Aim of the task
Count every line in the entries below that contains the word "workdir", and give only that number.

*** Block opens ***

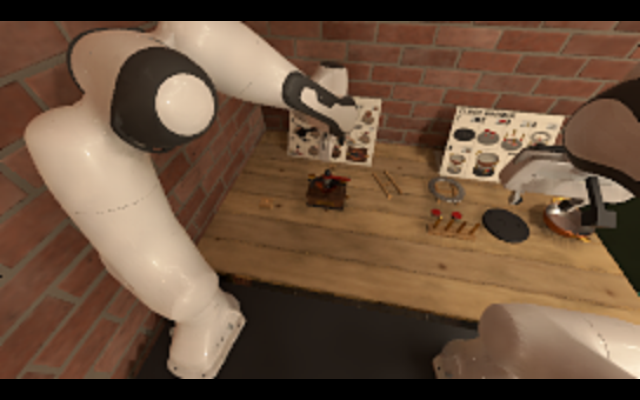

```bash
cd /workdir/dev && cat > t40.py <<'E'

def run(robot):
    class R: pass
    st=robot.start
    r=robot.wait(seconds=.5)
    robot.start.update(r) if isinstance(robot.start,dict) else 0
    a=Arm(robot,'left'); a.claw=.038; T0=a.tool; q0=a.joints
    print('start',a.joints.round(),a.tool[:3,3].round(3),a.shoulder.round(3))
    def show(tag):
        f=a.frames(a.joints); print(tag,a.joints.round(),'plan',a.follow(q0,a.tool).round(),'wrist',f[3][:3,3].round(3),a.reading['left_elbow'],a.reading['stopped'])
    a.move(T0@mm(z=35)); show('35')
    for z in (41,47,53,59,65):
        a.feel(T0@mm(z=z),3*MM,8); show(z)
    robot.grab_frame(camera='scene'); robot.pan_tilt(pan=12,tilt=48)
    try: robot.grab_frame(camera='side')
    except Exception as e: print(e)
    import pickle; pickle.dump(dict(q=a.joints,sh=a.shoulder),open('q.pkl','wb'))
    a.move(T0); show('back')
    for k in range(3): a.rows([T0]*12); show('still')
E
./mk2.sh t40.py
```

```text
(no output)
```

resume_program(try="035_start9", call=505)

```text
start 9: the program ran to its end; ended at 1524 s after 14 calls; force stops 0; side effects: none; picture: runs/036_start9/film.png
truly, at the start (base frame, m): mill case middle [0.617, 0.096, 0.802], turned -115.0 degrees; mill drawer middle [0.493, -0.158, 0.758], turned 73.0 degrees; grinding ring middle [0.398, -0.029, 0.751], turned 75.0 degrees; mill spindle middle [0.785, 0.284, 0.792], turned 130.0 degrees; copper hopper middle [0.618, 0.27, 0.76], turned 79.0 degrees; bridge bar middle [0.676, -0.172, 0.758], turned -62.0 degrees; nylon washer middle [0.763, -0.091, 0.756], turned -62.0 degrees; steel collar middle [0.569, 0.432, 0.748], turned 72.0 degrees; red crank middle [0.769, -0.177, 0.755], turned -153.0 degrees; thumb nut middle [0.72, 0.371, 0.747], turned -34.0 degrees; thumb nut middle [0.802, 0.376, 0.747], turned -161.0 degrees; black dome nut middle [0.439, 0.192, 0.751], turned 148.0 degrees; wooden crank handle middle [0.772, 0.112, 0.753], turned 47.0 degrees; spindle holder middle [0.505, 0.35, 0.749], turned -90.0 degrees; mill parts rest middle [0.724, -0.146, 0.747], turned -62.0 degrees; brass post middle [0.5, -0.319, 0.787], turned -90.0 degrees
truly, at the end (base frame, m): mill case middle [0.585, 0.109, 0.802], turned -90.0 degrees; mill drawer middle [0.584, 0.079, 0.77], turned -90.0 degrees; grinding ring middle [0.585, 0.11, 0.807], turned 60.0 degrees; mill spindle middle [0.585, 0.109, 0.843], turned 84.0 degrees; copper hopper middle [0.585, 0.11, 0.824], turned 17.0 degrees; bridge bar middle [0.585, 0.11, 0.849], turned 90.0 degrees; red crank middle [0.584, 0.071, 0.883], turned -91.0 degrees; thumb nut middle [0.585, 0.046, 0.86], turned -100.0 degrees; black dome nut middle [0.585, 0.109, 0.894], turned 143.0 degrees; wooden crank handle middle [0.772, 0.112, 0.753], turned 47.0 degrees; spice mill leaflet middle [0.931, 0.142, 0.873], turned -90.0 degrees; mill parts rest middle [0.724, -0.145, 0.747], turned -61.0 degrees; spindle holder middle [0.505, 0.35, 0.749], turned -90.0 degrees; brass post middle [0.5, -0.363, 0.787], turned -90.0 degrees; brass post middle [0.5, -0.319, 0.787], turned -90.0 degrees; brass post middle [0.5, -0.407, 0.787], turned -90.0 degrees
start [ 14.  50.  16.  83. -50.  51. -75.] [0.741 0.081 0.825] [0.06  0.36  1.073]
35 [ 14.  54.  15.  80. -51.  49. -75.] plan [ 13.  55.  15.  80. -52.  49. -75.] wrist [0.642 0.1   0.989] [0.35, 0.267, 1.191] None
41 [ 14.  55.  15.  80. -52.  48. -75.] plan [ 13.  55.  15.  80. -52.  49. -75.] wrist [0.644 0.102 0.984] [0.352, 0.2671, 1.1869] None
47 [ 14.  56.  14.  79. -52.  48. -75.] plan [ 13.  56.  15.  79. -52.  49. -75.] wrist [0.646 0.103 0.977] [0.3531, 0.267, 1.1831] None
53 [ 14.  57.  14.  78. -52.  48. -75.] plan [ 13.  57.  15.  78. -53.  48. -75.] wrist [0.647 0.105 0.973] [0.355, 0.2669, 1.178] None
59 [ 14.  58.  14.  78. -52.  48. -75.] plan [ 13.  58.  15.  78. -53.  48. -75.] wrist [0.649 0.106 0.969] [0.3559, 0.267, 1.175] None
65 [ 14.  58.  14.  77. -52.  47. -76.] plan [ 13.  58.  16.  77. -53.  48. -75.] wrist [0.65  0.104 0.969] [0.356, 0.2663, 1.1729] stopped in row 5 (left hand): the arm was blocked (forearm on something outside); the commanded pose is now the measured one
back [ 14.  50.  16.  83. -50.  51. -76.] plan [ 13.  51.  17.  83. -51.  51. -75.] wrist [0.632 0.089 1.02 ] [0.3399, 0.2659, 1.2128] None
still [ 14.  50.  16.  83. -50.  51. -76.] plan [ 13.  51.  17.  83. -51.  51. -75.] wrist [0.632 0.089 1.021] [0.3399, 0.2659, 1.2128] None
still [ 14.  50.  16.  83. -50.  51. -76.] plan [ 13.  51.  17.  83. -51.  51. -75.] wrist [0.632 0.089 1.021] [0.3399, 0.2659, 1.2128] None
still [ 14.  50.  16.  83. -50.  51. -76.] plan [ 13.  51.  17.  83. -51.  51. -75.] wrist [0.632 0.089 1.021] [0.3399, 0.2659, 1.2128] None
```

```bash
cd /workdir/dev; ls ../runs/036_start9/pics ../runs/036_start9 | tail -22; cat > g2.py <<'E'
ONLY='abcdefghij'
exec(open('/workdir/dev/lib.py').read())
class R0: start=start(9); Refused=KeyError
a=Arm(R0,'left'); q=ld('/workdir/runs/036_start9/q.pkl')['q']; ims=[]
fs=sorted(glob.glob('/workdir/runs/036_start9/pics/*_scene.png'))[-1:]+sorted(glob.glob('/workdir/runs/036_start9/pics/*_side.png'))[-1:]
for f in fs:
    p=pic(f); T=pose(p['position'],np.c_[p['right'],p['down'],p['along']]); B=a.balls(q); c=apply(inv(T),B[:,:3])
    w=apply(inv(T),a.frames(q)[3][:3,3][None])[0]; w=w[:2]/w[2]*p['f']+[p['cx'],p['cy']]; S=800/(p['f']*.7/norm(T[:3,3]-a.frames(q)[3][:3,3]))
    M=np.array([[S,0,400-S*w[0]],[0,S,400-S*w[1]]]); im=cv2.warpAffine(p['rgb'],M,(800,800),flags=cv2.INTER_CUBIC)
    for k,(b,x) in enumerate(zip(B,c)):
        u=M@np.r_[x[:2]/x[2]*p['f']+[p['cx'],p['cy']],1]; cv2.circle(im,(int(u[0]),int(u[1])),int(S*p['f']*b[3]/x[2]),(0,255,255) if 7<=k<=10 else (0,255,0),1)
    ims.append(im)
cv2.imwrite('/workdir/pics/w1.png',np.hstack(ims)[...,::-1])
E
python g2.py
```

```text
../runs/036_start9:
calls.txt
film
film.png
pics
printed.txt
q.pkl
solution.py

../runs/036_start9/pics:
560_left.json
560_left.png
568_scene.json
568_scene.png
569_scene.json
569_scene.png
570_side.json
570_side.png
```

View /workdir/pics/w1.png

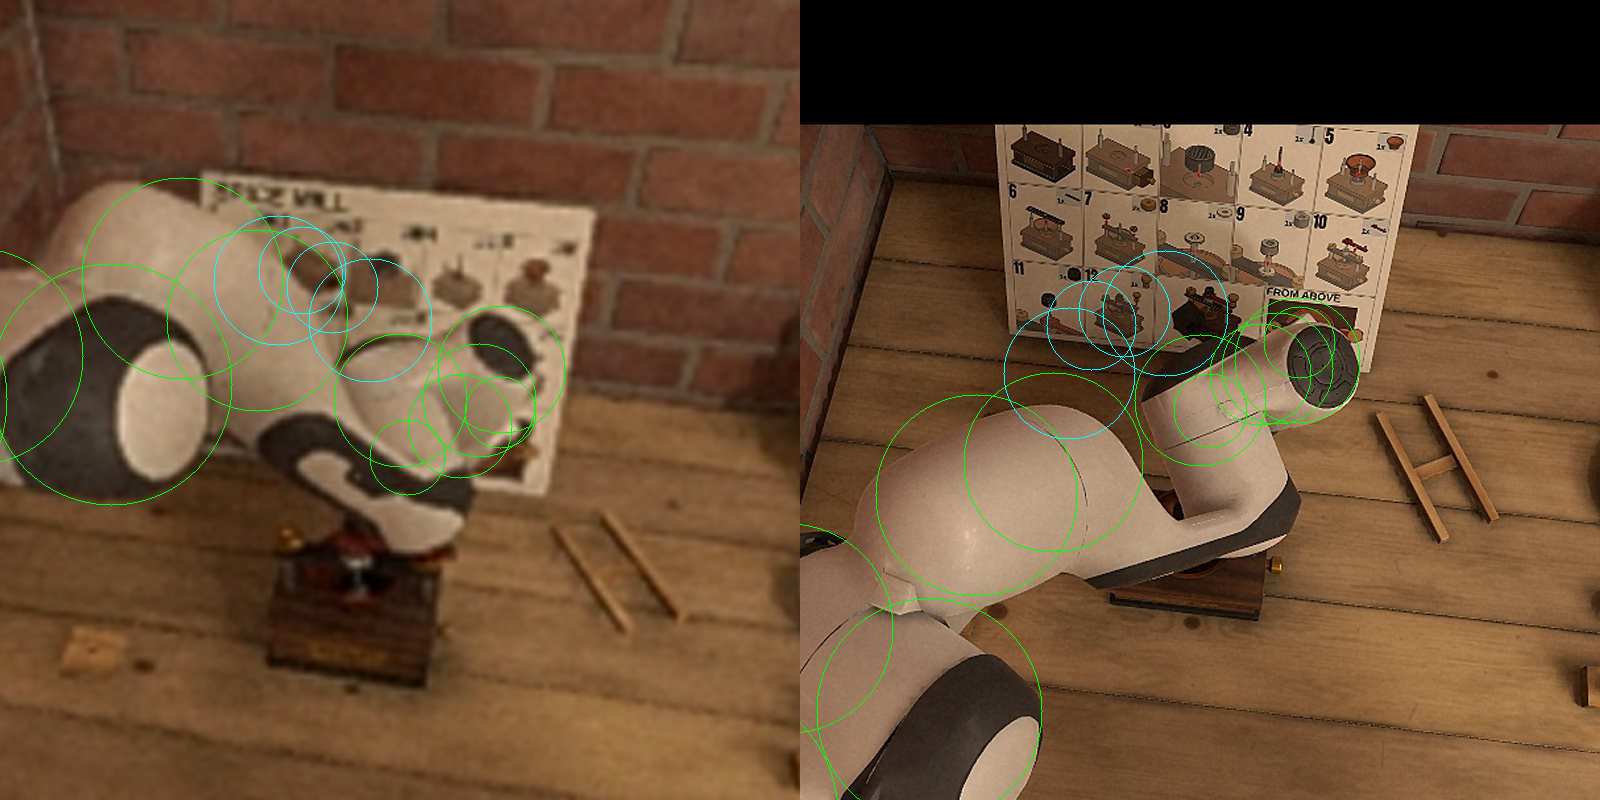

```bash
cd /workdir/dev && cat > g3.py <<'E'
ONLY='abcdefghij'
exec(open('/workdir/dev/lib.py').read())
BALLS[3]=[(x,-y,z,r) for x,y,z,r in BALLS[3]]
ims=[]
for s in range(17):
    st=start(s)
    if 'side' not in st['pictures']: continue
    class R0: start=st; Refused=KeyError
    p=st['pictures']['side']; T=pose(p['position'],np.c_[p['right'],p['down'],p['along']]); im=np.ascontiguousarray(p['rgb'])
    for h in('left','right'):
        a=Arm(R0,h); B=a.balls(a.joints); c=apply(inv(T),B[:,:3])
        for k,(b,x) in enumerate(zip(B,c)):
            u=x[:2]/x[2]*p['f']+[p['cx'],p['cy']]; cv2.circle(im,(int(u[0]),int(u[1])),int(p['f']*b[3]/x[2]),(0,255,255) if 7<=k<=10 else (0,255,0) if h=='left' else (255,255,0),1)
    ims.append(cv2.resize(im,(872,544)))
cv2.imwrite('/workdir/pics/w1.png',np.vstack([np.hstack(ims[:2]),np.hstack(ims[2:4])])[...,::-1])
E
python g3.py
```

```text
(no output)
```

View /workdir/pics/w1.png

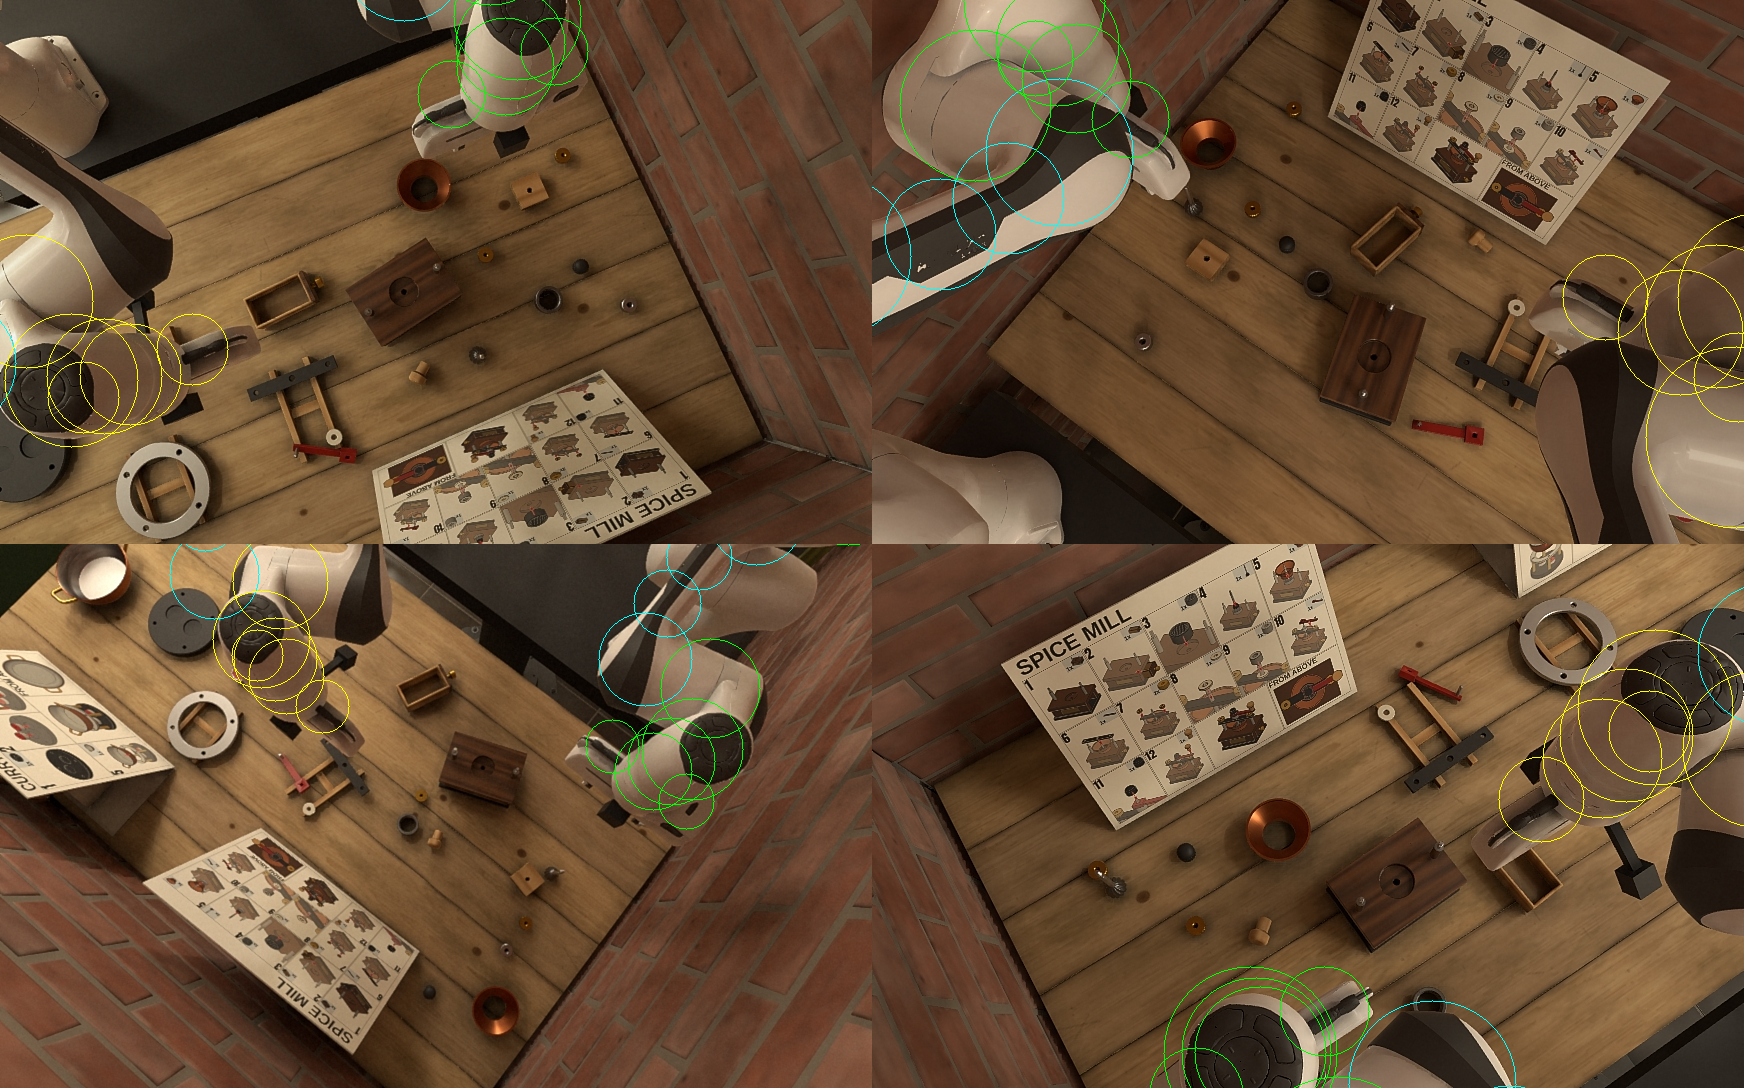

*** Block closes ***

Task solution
11